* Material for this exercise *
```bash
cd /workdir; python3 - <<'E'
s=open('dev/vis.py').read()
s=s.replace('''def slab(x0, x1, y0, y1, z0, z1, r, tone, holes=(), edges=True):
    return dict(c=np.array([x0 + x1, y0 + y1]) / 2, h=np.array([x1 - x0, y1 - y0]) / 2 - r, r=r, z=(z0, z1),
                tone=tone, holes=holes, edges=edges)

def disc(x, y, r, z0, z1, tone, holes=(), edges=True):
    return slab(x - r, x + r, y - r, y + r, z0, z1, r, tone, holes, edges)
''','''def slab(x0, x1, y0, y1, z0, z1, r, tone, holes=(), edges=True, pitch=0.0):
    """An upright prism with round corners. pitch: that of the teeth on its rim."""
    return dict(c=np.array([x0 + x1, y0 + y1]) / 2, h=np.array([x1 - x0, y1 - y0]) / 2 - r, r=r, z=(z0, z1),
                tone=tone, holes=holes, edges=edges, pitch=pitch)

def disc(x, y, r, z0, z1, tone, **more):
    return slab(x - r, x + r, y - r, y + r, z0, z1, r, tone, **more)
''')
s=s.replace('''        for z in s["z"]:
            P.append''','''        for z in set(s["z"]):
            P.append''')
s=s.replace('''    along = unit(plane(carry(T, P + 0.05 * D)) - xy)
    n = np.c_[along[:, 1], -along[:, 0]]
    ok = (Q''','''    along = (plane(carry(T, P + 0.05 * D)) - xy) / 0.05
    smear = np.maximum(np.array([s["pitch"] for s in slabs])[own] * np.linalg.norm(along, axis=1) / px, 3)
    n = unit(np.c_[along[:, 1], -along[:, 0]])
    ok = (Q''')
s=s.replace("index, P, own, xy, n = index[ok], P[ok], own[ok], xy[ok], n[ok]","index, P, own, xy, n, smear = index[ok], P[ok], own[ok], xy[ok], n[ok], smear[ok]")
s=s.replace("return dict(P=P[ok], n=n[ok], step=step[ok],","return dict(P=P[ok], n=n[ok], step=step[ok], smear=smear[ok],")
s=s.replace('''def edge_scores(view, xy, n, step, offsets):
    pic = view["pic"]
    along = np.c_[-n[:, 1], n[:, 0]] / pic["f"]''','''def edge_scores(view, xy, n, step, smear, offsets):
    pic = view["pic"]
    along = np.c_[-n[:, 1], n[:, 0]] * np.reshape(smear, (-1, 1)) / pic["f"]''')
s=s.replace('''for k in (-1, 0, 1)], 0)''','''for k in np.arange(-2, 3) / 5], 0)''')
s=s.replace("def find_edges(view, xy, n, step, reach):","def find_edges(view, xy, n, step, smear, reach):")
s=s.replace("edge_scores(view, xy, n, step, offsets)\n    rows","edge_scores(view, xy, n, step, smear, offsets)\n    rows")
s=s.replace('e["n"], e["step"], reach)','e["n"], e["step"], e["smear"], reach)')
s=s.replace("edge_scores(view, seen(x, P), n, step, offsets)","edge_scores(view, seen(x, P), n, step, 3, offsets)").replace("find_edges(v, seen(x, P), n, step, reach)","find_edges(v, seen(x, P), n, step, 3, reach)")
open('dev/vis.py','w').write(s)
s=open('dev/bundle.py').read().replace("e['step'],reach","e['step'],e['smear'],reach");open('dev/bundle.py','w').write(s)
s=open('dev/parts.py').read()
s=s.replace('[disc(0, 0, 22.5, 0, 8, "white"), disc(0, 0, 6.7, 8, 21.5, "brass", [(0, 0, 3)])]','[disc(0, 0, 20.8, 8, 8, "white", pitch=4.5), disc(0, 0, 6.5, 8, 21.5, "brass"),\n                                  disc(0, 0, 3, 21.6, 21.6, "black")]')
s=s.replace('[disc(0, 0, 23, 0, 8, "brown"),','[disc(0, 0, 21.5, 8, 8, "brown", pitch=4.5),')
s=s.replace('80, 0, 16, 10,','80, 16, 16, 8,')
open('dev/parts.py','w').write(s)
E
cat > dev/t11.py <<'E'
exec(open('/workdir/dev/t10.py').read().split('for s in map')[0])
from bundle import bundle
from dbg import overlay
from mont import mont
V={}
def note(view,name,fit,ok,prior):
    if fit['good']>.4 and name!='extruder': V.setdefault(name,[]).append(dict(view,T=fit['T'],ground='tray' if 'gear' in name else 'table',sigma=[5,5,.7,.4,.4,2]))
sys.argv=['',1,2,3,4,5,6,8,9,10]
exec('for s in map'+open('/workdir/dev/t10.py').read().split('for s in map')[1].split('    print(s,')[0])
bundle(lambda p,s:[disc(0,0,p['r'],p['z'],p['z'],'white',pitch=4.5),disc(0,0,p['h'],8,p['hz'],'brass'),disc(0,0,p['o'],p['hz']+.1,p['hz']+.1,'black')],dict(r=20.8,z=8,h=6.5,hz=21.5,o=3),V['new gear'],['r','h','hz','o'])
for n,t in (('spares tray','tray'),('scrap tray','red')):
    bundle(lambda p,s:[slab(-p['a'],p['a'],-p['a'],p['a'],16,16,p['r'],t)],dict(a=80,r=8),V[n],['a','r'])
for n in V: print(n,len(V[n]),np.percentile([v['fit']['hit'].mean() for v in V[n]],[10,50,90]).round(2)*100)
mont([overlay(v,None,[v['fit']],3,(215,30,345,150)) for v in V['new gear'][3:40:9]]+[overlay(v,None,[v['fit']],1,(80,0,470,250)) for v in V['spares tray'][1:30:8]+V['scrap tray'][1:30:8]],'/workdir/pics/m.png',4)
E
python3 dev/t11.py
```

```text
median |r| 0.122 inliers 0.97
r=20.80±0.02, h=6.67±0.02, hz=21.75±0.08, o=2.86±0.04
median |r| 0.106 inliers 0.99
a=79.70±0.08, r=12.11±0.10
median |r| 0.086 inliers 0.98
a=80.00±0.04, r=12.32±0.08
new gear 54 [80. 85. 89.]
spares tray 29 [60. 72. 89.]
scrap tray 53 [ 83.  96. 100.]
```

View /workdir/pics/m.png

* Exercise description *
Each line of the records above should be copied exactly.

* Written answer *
```bash
cd /workdir; python3 - <<'E'
s=open('dev/vis.py').read()
s=s.replace('''def slab(x0, x1, y0, y1, z0, z1, r, tone, holes=(), edges=True):
    return dict(c=np.array([x0 + x1, y0 + y1]) / 2, h=np.array([x1 - x0, y1 - y0]) / 2 - r, r=r, z=(z0, z1),
                tone=tone, holes=holes, edges=edges)

def disc(x, y, r, z0, z1, tone, holes=(), edges=True):
    return slab(x - r, x + r, y - r, y + r, z0, z1, r, tone, holes, edges)
''','''def slab(x0, x1, y0, y1, z0, z1, r, tone, holes=(), edges=True, pitch=0.0):
    """An upright prism with round corners. pitch: that of the teeth on its rim."""
    return dict(c=np.array([x0 + x1, y0 + y1]) / 2, h=np.array([x1 - x0, y1 - y0]) / 2 - r, r=r, z=(z0, z1),
                tone=tone, holes=holes, edges=edges, pitch=pitch)

def disc(x, y, r, z0, z1, tone, **more):
    return slab(x - r, x + r, y - r, y + r, z0, z1, r, tone, **more)
''')
s=s.replace('''        for z in s["z"]:
            P.append''','''        for z in set(s["z"]):
            P.append''')
s=s.replace('''    along = unit(plane(carry(T, P + 0.05 * D)) - xy)
    n = np.c_[along[:, 1], -along[:, 0]]
    ok = (Q''','''    along = (plane(carry(T, P + 0.05 * D)) - xy) / 0.05
    smear = np.maximum(np.array([s["pitch"] for s in slabs])[own] * np.linalg.norm(along, axis=1) / px, 3)
    n = unit(np.c_[along[:, 1], -along[:, 0]])
    ok = (Q''')
s=s.replace("index, P, own, xy, n = index[ok], P[ok], own[ok], xy[ok], n[ok]","index, P, own, xy, n, smear = index[ok], P[ok], own[ok], xy[ok], n[ok], smear[ok]")
s=s.replace("return dict(P=P[ok], n=n[ok], step=step[ok],","return dict(P=P[ok], n=n[ok], step=step[ok], smear=smear[ok],")
s=s.replace('''def edge_scores(view, xy, n, step, offsets):
    pic = view["pic"]
    along = np.c_[-n[:, 1], n[:, 0]] / pic["f"]''','''def edge_scores(view, xy, n, step, smear, offsets):
    pic = view["pic"]
    along = np.c_[-n[:, 1], n[:, 0]] * np.reshape(smear, (-1, 1)) / pic["f"]''')
s=s.replace('''for k in (-1, 0, 1)], 0)''','''for k in np.arange(-2, 3) / 5], 0)''')
s=s.replace("def find_edges(view, xy, n, step, reach):","def find_edges(view, xy, n, step, smear, reach):")
s=s.replace("edge_scores(view, xy, n, step, offsets)\n    rows","edge_scores(view, xy, n, step, smear, offsets)\n    rows")
s=s.replace('e["n"], e["step"], reach)','e["n"], e["step"], e["smear"], reach)')
s=s.replace("edge_scores(view, seen(x, P), n, step, offsets)","edge_scores(view, seen(x, P), n, step, 3, offsets)").replace("find_edges(v, seen(x, P), n, step, reach)","find_edges(v, seen(x, P), n, step, 3, reach)")
open('dev/vis.py','w').write(s)
s=open('dev/bundle.py').read().replace("e['step'],reach","e['step'],e['smear'],reach");open('dev/bundle.py','w').write(s)
s=open('dev/parts.py').read()
s=s.replace('[disc(0, 0, 22.5, 0, 8, "white"), disc(0, 0, 6.7, 8, 21.5, "brass", [(0, 0, 3)])]','[disc(0, 0, 20.8, 8, 8, "white", pitch=4.5), disc(0, 0, 6.5, 8, 21.5, "brass"),\n                                  disc(0, 0, 3, 21.6, 21.6, "black")]')
s=s.replace('[disc(0, 0, 23, 0, 8, "brown"),','[disc(0, 0, 21.5, 8, 8, "brown", pitch=4.5),')
s=s.replace('80, 0, 16, 10,','80, 16, 16, 8,')
open('dev/parts.py','w').write(s)
E
cat > dev/t11.py <<'E'
exec(open('/workdir/dev/t10.py').read().split('for s in map')[0])
from bundle import bundle
from dbg import overlay
from mont import mont
V={}
def note(view,name,fit,ok,prior):
    if fit['good']>.4 and name!='extruder': V.setdefault(name,[]).append(dict(view,T=fit['T'],ground='tray' if 'gear' in name else 'table',sigma=[5,5,.7,.4,.4,2]))
sys.argv=['',1,2,3,4,5,6,8,9,10]
exec('for s in map'+open('/workdir/dev/t10.py').read().split('for s in map')[1].split('    print(s,')[0])
bundle(lambda p,s:[disc(0,0,p['r'],p['z'],p['z'],'white',pitch=4.5),disc(0,0,p['h'],8,p['hz'],'brass'),disc(0,0,p['o'],p['hz']+.1,p['hz']+.1,'black')],dict(r=20.8,z=8,h=6.5,hz=21.5,o=3),V['new gear'],['r','h','hz','o'])
for n,t in (('spares tray','tray'),('scrap tray','red')):
    bundle(lambda p,s:[slab(-p['a'],p['a'],-p['a'],p['a'],16,16,p['r'],t)],dict(a=80,r=8),V[n],['a','r'])
for n in V: print(n,len(V[n]),np.percentile([v['fit']['hit'].mean() for v in V[n]],[10,50,90]).round(2)*100)
mont([overlay(v,None,[v['fit']],3,(215,30,345,150)) for v in V['new gear'][3:40:9]]+[overlay(v,None,[v['fit']],1,(80,0,470,250)) for v in V['spares tray'][1:30:8]+V['scrap tray'][1:30:8]],'/workdir/pics/m.png',4)
E
python3 dev/t11.py
```

```text
median |r| 0.122 inliers 0.97
r=20.80±0.02, h=6.67±0.02, hz=21.75±0.08, o=2.86±0.04
median |r| 0.106 inliers 0.99
a=79.70±0.08, r=12.11±0.10
median |r| 0.086 inliers 0.98
a=80.00±0.04, r=12.32±0.08
new gear 54 [80. 85. 89.]
spares tray 29 [60. 72. 89.]
scrap tray 53 [ 83.  96. 100.]
```

View /workdir/pics/m.png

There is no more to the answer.